Duras está muy lejos de Gia Dhin, donde nació Marguerite, y de Saigón, donde creció, ciudades de las que nunca se pudo deshacer. Cambió su apellido porque pretendía cortar con el pasado, pero sobre todo con la familia, con la madre, con un hermano cruel, con la miseria en la que vivían los pequeños funcionarios franceses que pretendían hacer fortuna en las colonias. Sin embargo, la ruptura nunca se produjo. Los primeros 19 años de la vida de Marguerite transcurrieron en una sociedad que destruyó la vida de su madre y su propia infancia, y que luego siempre estuvo con ella, o en ella. Y con toda la infelicidad que esos años le trajeron, creo que están en el origen de la sorprendente creatividad de la escritora, de su extraordinaria capacidad para sintetizar sensaciones y sentimientos en textos casi taquigráficos que son, pese a todo, intensamente reveladores y apasionados. Por ejemplo, en el primer párrafo de El amante basta una sola frase para que el lector adivine los amores y los desamores, las grandezas y las ruindades, los triunfos, las mezquindades y los abismos en la vida de una mujer que ve todo eso en la mirada del antiguo amante con el que se topa después de más de 40 años de ausencia, y que se fija en su rostro devastado.
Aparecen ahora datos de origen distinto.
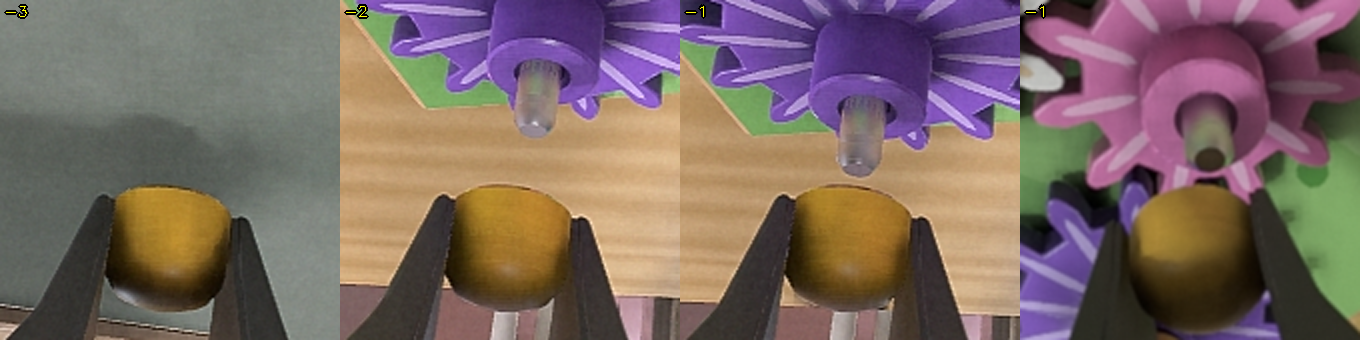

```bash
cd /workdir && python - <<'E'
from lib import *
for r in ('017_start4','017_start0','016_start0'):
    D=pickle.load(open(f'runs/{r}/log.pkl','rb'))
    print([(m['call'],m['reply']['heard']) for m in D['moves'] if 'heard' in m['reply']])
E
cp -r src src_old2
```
De su vida en Saigón también proviene una violencia no siempre contenida, una rabia poderosa y temible que hacía de ella una mujer tan atractiva como repelente. Según su biógrafa, Laure Adler, Duras siempre reía, pero sus risas eran variadas: maliciosas, infantiles, burlonas, y luego de leer a Adler yo añadiría que es fácil imaginarla riendo con amargura o cínicamente. Estas actitudes me parecen normales en una mujer que vivió grandes pasiones y traiciones en momentos difíciles de la historia, pero leyendo su historia parecería que lo que para otros eran dilemas morales, para ella fueron sólo experiencias que pusieron a prueba su habilidad para sobrevivir.

Duras desembarcó en París en 1933, poseedora de una beca del gobierno francés que había ganado por la calidad de sus ensayos escolares; tenía también grandes ambiciones intelectuales, un apetito sexual feroz y una moralidad ligera. Supo aprovechar la atmósfera del Barrio Latino en París de los años 30 para desarrollar su talento literario, el cual también se nutrió de otras experiencias como la ocupación alemana; la Resistencia, donde perteneció a la red de la que formaban parte François Mitterrand y Edgar Morin; la deportación de su marido a Buchenwald, y su regreso; o el ánimo vengador de la Liberación. Recogió estos dos últimos episodios en un pequeño libro titulado La douleur. Aquí retrata con crudeza las consecuencias de dos años en un campo de concentración sobre el físico de un ser humano, sobre sus órganos internos, sus músculos, sus dientes, sus ojos; ya no digamos su sicología. El texto muestra muchas de las características distintivas de Duras: el desapego del narrador de su historia, el tono impersonal de un relato intensamente personal, la fría subjetividad de los personajes, la densidad de los silencios.

Estas mismas características se encuentran en El amante, una obra admirable que refleja la complejidad de una mujer para quien escribir era un exorcismo contra los demonios que la acompañaron hasta su muerte en 1995.